Скрупулезность памяти, 1941
КАК ПЕРВЫЙ дедушкин оргазм предназначался не для Зоши, так и бомбы, которые его спровоцировали, предназначались не для Трахимброда, а для цели где-то в Ровенских холмах. Пройдет еще девять месяцев (как ни странно, именно в День Трахима), прежде чем сам штетл станет объектом прямой атаки нацистов. Но в ту ночь воды Брод рвались на берег с таким неистовством, будто война началась, и ветер доносил до ушей раскаты взрывов, и жители штетла трепетали, как если бы их тела были живыми мишенями. С той минуты — 9:28 вечера 18 июня 1941 года — все изменилось.
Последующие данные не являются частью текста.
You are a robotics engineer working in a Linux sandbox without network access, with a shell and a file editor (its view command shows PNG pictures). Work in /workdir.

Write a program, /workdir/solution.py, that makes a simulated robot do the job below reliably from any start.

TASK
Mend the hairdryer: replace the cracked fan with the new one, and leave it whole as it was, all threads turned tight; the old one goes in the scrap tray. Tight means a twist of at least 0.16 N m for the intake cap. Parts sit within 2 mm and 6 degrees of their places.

В Дымках Ардишта сигареты теперь курили задом наперед, обхватывая губами тлеющий конец вместо фильтра, чтобы их нельзя было заметить издалека.
В цыганском таборе свернули шатры, разобрали крытые соломой хибары и стали жить без прикрытия, стелясь по земле, как человеческий мох.
В Трахимброде же всех охватила необъснимая вялость. Граждане, некогда перетрогавшие столько разных вещей, что невозможно было установить, к чему они не притрагивались, теперь сидели сложа руки. Деловитость уступила место раздумьям. Воспоминаниям. Любая вещь каждому о чем-нибудь напоминала, что поначалу казалось трогательным (как запах догоревшей спички пробуждает память о первых днях рождения, а вспотевшая ладонь — о первом поцелуе), но быстро стало губительным. Воспоминания рождали воспоминания, которые рождали воспоминания. Поселяне сделались живым воплощением мифа, который им столько раз рассказывали: как сумасшедший Софьевка обвязал себя узелками, чтобы, пользуясь одним воспоминанием, вспомнить другое, но запутался в их последовательности и, сколько ни старался, так и не вспомнил, где начало, а где конец.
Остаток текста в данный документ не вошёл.